2) No claims that immigrants, legal or otherwise, depress wages. It is not immigrants that depress wages, but the presence all over the world of individuals who can do the same work for less money. That, and the fact that an absence of legal status makes one less likely to change jobs or report abuse. I mean, without immigrants, legal or otherwise, there would be no U.S. domestic textile industry. Remember where most of our manufacturing started going in the 1980s? Notice where our call centers and software development is going now? It is always better to have the work done and the wages earned inside your tax jurisdiction. My depressingly stupid distant relative, Dana Rohrbacher (among others), talks as though an individual has the right to a job, but true Americans know that you have the right only to such job as someone is willing to pay you to do. If you lack the skills to command a high salary, you don't get one. Hell, illegal immigrants are coming in, getting paid shit, and still sending money home, so surely Americans can do the work for the same salary. It's also important to note that Mexicans who come here illegally have already been recruited: a friend of a friend of an employee of a guy says the guy would be willing to hire the friend of the friend of the friend of his current employee, who's probably related to or from the same town as said new recruit.
3) No claims that immigrants, legal or otherwise, represent security risks. Security is contextual: we have cops to protect us in our homes and in public spaces, and such spaces as need more have more -- and activities are dangerous or wrong no matter what the status of the individual doing them.
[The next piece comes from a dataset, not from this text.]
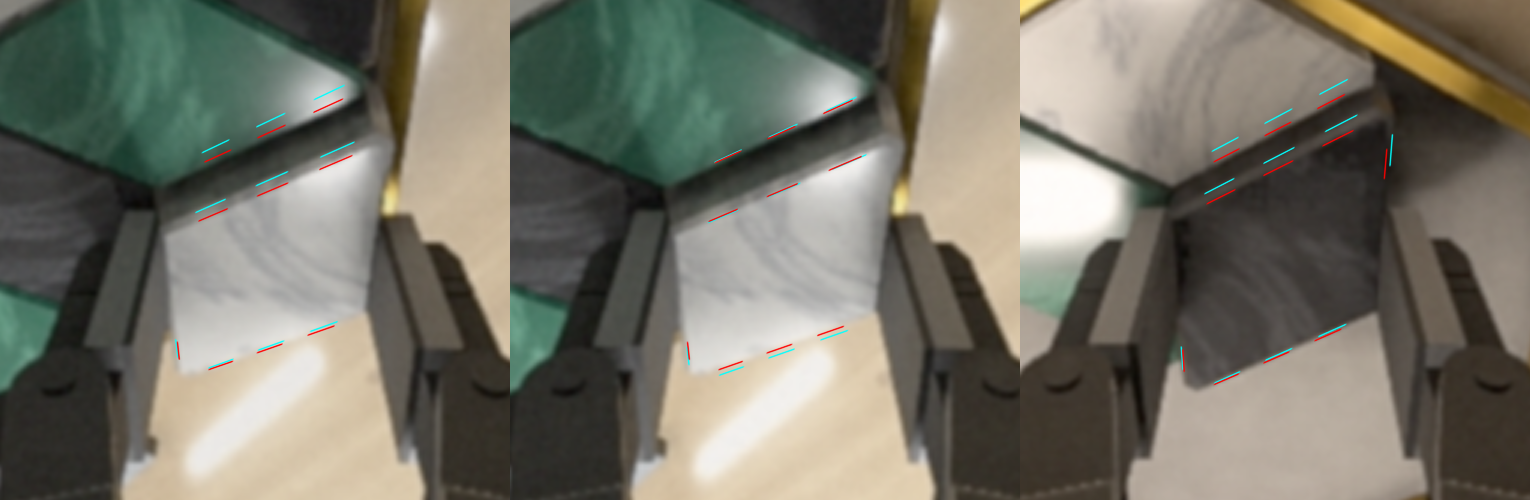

4) No claims that immigrants, legal or otherwise, are "destroying America". America isn't about a language, or about a religion, or an ethnicity, or a culture; it's a set of ideas that xenophobic fascists have forgotten: power corrupts, no individual's ability or virtue is knowable, that government is best which governs least. I can translate the Constitution into each of the six languages I speak besides English: the ideas transcend the language of their articulation. That means that you don't get to use the power of the state to tell someone else what language to speak, metaphysical belief to hold, color or costume to wear -- or what to do at all unless it has direct effect on another individuals sovereignty over self and property. Never mind that immigrants of this century are following the same trends as those of other centuries: the adults may never learn English, but their children always do, and they and are subjected to the same pressures as all kids to fit in -- you know, assimilate. Historical trends of immigrant populations, applicable to illegals from Mexico as well, show that by the third generation, the language of the immigrants is, in the majority of cases, no longer spoken (or spoken well, anyway).
5) No claims about ethnic superiority or inferiority, or anything else that cannot be demonstrated through evidence. You know, like that America is a Christian country.

And remember, as always: I'm right about this.